How to change from out of synchronization to synchronization - Control the order 0
By performing the above operations, the header part and data part match,
If there is a discrepancy, a synchronization error can be identified and corrected to a synchronized state.

〔Effect of the invention〕

As described in detail above, according to the present invention, due to the environment inside and outside the system of the present invention, synchronization may be slightly off, or the same bit pattern as the bit pattern of the synchronized cell may erroneously appear on the data cell. However, out-of-synchronization is determined based on whether or not the header and data portions stored in the memory match the header and data portions of the sequentially transmitted synchronous cells. Therefore, it is possible to reduce erroneous detection, such as when the same bit pattern as a synchronous cell appears on a data cell due to an accidental synchronization shift or a bit error, and this is identified as a synchronous cell. Therefore, the loss of synchronization can be determined without erroneously determining that the state has changed from a synchronized state to an out-of-synchronization state. Also, by varying the interval between synchronized cells,
Even if a synchronized cell happens to appear somewhere, the synchronization shift can be detected accurately.

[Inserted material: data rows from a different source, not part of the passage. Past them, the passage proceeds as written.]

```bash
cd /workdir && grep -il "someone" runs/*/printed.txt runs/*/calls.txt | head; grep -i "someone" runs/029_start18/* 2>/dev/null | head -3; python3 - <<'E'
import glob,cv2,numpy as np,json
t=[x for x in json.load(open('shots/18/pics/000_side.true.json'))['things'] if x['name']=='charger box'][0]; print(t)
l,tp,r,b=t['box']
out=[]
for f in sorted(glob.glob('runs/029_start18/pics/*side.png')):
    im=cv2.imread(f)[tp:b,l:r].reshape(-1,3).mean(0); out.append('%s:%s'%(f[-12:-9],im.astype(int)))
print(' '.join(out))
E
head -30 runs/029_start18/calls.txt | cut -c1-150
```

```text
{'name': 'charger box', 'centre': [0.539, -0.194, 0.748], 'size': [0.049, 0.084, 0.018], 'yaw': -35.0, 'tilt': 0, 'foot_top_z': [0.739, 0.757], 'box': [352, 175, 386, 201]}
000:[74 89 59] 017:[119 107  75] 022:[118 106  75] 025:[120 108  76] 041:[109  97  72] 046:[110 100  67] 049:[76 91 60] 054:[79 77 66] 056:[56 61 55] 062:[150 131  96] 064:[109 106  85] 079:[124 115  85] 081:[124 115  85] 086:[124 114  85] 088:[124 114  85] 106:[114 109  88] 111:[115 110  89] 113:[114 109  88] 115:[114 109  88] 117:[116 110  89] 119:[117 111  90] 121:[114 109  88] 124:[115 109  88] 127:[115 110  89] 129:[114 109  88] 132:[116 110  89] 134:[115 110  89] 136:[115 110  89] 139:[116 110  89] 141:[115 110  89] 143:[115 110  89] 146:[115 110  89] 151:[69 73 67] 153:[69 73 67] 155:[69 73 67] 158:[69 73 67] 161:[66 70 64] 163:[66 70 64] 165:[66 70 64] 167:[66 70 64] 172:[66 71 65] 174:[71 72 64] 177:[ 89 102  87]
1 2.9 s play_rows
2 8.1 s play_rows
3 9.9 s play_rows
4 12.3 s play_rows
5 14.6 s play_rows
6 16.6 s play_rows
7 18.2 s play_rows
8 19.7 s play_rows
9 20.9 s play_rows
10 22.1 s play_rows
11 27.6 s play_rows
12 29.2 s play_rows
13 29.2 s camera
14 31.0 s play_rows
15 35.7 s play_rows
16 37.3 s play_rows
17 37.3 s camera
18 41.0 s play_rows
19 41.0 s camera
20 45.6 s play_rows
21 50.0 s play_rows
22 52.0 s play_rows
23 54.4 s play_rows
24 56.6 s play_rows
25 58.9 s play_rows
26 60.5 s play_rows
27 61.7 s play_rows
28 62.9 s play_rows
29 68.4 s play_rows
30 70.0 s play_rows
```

[Brief explanation of the drawing]

FIG. 1 is a diagram showing one embodiment of the present invention, FIG. 2 is a diagram showing another embodiment of the present invention, and FIG. 3 is a diagram showing a conventional example. 3... Synchronous cell forming section 5... Data cell forming section 8... Buffer 9... Header comparing section 10... Data comparing sections 11, 16... Judgment section 12... Control section 4 .13...Clock Figure 1 Agent Patent Attorney Noriyuki Chika Mitsuyuki Matsuyama Figure 3

Claims (1)

[Claims] A data cell forming section that forms a data cell consisting of a header section and a data section, and a synchronization cell consisting of the header section and the data section in which all bits are set to values of the same sign. a transmitting device comprising a synchronous cell forming section for transmitting the synchronized cells, a transmitting section for transmitting the synchronized cells formed by the synchronized cell forming section at regular intervals, and an output of the transmitting section of the transmitting device; In the cell synchronization system, the cell synchronization method includes a receiving device configured to perform frame synchronization by detecting the synchronized cell and performing frame synchronization, wherein the receiving device stores in advance values of the header section and the data section of the synchronized cell. and the values of the header section and the data section of the synchronization cell sent from the transmitting device match the values of the header section and the data section stored in the memory, respectively. and a determining unit that determines that the synchronization is out of synchronization when the header section does not match and the data section matches. Cell missync detection method.